Love to all that take the time to read my thoughts! January 06 Try a little tenderness...For a few weeks now I've been feeling a bit emotional. Sensitive to things people say...or don't say. Irritable. Even nauseous under the right (or rather wrong) stress conditions. I figured it was just a combination of the holidays and inability to navigate out of the friend zone forest. But I think there's much more of a physiological reason behind it. I realized yesterday that I've got a few tender spots again. This happens at least once a year. You may remember last year that I panicked a bit and made sure through all sorts of scans that I didn't have cancer. Eventually, the tenderness wore off. The swelling went down.
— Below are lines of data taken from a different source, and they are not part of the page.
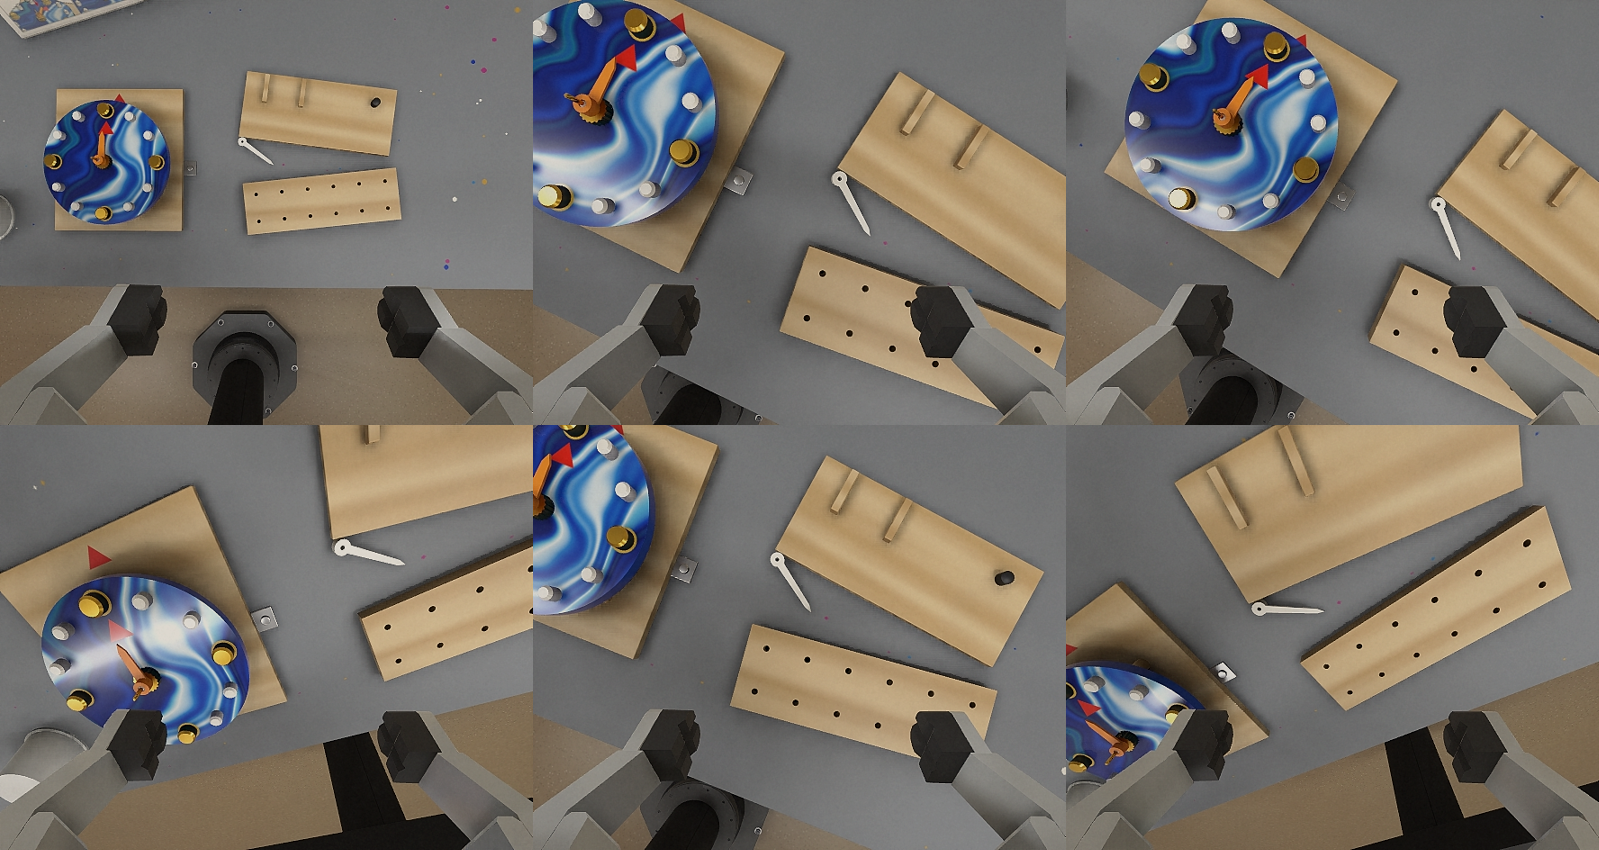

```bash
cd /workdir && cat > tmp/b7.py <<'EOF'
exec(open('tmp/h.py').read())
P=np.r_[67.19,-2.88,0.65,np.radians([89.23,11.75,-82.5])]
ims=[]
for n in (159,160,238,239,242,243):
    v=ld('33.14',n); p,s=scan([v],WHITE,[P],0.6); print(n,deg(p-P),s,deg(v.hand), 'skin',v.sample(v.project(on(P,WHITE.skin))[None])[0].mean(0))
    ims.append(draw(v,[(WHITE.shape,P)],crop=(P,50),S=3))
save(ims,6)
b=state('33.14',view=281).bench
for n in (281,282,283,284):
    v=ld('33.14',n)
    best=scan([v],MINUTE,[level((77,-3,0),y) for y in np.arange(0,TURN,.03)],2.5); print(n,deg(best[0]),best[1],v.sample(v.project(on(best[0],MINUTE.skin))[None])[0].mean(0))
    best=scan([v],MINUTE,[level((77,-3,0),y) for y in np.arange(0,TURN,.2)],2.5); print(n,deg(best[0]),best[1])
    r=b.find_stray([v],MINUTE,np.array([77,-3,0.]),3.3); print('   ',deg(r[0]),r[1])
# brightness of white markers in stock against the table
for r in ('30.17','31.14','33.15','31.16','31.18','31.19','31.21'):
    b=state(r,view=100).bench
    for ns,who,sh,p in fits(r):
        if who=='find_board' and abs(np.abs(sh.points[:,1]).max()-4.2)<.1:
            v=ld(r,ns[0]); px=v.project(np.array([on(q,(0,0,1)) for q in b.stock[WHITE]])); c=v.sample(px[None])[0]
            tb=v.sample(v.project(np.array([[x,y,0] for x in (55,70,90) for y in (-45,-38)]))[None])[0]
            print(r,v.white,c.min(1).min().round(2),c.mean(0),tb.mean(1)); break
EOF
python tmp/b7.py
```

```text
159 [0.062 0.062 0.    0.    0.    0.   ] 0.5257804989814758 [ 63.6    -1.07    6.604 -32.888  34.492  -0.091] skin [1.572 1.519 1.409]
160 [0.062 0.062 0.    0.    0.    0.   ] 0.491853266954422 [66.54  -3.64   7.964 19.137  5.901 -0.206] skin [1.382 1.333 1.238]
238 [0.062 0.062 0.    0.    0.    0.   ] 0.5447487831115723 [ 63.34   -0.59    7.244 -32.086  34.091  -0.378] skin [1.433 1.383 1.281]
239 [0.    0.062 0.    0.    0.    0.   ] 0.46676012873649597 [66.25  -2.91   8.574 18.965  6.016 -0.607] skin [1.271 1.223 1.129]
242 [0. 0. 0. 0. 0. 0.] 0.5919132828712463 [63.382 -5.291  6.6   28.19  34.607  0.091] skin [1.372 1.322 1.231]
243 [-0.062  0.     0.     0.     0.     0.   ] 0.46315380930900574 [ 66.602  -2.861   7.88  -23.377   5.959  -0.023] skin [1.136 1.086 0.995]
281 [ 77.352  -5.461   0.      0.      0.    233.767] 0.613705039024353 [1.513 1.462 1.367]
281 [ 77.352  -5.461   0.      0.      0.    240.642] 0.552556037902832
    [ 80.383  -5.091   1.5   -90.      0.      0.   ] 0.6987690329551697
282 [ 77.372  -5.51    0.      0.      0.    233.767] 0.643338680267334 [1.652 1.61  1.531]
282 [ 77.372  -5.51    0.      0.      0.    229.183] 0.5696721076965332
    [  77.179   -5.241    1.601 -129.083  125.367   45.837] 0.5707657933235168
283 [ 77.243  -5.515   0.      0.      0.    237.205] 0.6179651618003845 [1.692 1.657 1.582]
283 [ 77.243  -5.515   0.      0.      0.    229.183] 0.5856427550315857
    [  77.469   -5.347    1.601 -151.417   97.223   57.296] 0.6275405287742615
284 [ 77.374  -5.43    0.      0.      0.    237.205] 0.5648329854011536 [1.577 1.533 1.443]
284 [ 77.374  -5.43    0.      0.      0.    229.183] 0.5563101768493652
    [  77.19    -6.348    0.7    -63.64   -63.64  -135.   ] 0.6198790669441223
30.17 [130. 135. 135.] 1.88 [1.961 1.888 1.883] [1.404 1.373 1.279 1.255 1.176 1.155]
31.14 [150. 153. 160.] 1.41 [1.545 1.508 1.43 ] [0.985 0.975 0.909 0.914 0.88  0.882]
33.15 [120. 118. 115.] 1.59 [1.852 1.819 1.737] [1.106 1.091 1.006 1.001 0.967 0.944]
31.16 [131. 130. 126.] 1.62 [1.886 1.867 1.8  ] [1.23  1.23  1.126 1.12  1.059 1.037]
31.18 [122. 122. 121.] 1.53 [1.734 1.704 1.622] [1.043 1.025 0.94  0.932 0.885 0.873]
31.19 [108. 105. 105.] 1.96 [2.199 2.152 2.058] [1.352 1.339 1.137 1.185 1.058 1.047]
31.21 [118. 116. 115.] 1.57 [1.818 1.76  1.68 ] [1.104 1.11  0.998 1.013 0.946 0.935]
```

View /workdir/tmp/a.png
I'm much less worried now...so if you see me crying over Hallmark commercials and/or saying things like "Well, if you don't know what you did wrong, than I'm certainly not gonna tell you!" or "I don't want you to do it because I told you to do it, I want your to want to do it!" don't be too concerned. This too shall pass. January 05 If every instinct you have is wrong...I'm reminded this morning of one of my favorite shows...Seinfeld. Ckassic episodes. Classic quotes. One in particular appeared in the episode "The Opposite" (5/19/1994 - Season 5, Episode 25)...
Below is George's opening remarks concerning his epiphany...and a link to the episode's full script. Quite entertaining!!
You might be asking yourself..."What's your point?" Well, here in the friend zone, it seems apparent to me that my "instincts" tend to guide me here. Quicksand. Rip tides. The more you listen to your instincts to fight, the worse off you are. The key is to relax, save your stength & have faith that the current will eventually guide you into calmer waters. December 31 Happy Politically Incorrect New YearAll due respect to Monty Python, every Day is sacred, but the last day of any year should be celebrated and cherished! I'm not sure why this particular "last day" is special other than its overabundance for College Football. But today, I picked a fight with my supervisor over the headline "Happy New Year" -- which I had posted on our "monthly" bulletin board.
Every month a member of our team is charged with developing that month's board (located on our software/website). We find or create an image that says "January" or the month in question. But, finding none to my satisfaction, I went with a decorative "Happy New Year." For 3 days between the day after Christmas and Friday, I developed with a sense of passion & pride that is scarce in our parts...or at least in my heart...these days. Conformity is a way of life. And to tell you the truth, I like conformity most days. For a long time, new or creative ideas have come to my brain to die. So, albeit sadly, when the idea to title the board "Happy New Year" instead of "January" came to me...I kinda thought of it as a stroke of genius. When the idea hit our test environment on Friday, my commrads - well, at least they didn't start a crusade to overthrow me. Of course, my entire management staff has been on vacation, so no one remarked negatively about it until 7am this morning. My supervisor wanted it to say "January." She liked the image, she just didn't like it being the "title."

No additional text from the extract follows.